В тот же день, к слову, забрёл ко мне с городскими делами Сапожников – то есть не сам, а через своего малого передал, что хотел бы переговорить, и я, выйдя за ворота, перекинулся с ним несколькими словами в стороне, как у нас было заведено. Дело было пустое, по пристани. Но, уходя, он обронил – без умысла, к слову, как роняют городскую новость:
– А Тарас-то Лукич совсем плох. Слыхали? Из дому почти не выходит. Сидит у себя сиднем. Сын при нём да Трофимов вьётся – наследства ждёт, не иначе. А боле никого. Богатый человек, а помирать будет – стакан воды подать некому, кроме как за деньги.
Он сказал это без злорадства – Сапожников, при всей своей тёмной репутации, был не злораден, в нём жила своя, воровская, но твёрдая справедливость, – сказал просто как факт, как говорят про погоду. И ушёл. А я остался стоять у ворот с этим оброненным фактом, и он лёг во мне тяжело.
«Стакан воды подать некому, кроме как за деньги». Вот к чему пришёл человек, который восемнадцать лет отбирал и держал, который покупал доносчиков и поверенных, который и сейчас, говорят, в бессилии готовил против меня какой-то четвёртый, никому уже не страшный ход. Он собрал за жизнь всё, что собирают, – деньги, дело, пристань, влияние, – и не собрал единственного, что в старости стоит хоть чего-нибудь: людей, которые подадут стакан воды не за деньги. Их не купишь. Их выращивают годами – поминальным пирогом на чужих похоронах, добрым словом у паперти, связанной внучке шалью, – той самой медленной работой обживания, которой Гордеев брезговал всю жизнь, считая её бабьим делом, недостойным серьёзного человека. И вот серьёзный человек оставался умирать один.

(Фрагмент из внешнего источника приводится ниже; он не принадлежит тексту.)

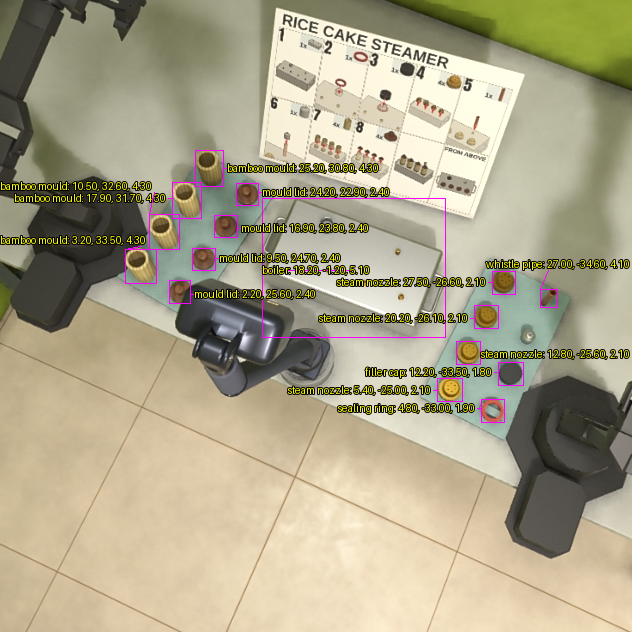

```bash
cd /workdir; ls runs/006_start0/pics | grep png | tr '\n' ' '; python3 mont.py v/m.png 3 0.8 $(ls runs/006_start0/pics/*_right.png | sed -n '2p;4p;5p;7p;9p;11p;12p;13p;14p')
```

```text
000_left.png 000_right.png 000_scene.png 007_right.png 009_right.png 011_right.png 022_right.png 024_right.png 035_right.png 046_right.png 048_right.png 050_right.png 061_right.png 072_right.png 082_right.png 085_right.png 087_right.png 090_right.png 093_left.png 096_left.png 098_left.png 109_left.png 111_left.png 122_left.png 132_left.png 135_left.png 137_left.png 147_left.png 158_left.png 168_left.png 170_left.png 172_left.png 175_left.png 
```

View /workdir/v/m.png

Где-то на другом конце города доживал свой век одинокий старик, у которого ничего этого не было – ни звенящего дома, ни связанной шали, ни уходящих, чтобы вернуться. Был только сын, не удавшийся в отца, да наёмный поверенный, ждущий наследства, да злоба, давно пережившая свою причину. И впервые за все годы я подумал о Гордееве не как о враге, а как о человеке, и от этой мысли мне сделалось не злорадно, а тяжело. Богатый, сильный, всю жизнь отбиравший и державший, – а к старости остался ни с чем, потому что нельзя в мыслях держать только то, что отнял, и нельзя связать шаль из одной корысти. У него не звенел дом. И это, понял я, и было его настоящее наказание – не мои ходы, не проигранные выборы, а вот эта тишина в его доме, против которой бессильны все гордеевские деньги.
Я постоял в саду, пока не стало совсем прохладно. В доме наверху ещё горел свет, ещё доносились приглушённые девичьи голоса, ещё не кончился их нескончаемый разговор. Через неделю он кончится – Вера уедет, потом уедет Николай, потом, после зимних каникул, снова уедет Анна, – и дом затихнет до следующего лета. Но это будет потом. А сейчас он был полон, и я не торопился расставаться с этой полнотой, зная по опыту, что полноту, как и лето, надо проживать, пока она есть, не растрачивая на мысли о том, что она пройдёт.
И я пошёл в дом – в свой, полный, звенящий, тёплый дом, к своим, оставив за спиной остывающий сад и тёмный город, в котором доживал свой век одинокий старик.